今回はLegion Pro 5i Gen 8のレビューです【貸出機材提供:Lenovo】
LenovoのLegion Pro 5i Gen 8は2023年3月発売のゲーミングノートです。
- 16インチ 2.5K(2560×1600)、250Hz
- CPUはCore i7-13700HX(第13世代インテルのエース格)
- グラフィックスはGeForce RTX 4070を搭載可能
という特徴をもっています。
ゲーミングノートの中では上位の性能で幅広いゲームを楽しむことが可能です。
またゲーム以外にも画像編集や動画編集としても使える万能型パソコンです。
スペックを抑えた場合は19.9万円(税込、送料込)と安く買えるのも魅力です。
パソコンを性能重視で選ぶなら、まずは本機が基準となるでしょう。
レビュー機のスペック
・Windows 11 Home 64bit
・CPU:Core i7-13700HX
・メモリ:16GB (8GBx2)
・ストレージ: SSD 1TB
・グラフィックス: GeForce RTX 4070 (TGP =140W)
・ディスプレイ:16インチ (2560×1600)、非光沢、250Hz
・USB: USB-C x2、USB-A x4
・インターフェイス: HDMI、有線LAN、ヘッドフォン
・Webカメラ: FHD(1080p)、プライバシーシャッター電子式
・顔認証なし、指紋認証なし
・サイズ: 363.4x260.4x22-27 mm
・重量: 2.5kg
レビュー機はCore i7-13700HX + RTX 4070の上位モデルです。

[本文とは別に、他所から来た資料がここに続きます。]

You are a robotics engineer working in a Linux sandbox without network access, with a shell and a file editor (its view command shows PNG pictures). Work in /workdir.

価格は5月23日時点で25.0万円(税込、送料込)です。
最小構成はCore i5、RTX 4050で19.9万円(税込、送料込)となります。
メモリは8GBx2の16GBですが、16GBx2を自分で用意すれば32GBまで増設可能です。(今後32GBモデルも発売されるかもしれません)
※価格やモデルの最新情報はLenovoのオンラインストアで確認してください。
デザイン、ディスプレイ
カラーはオニキスグレー。
暗めのグレーで無難な色です。天板はアルミとマグネシウム合金を使用。Legionのロゴに光が反射して光ります。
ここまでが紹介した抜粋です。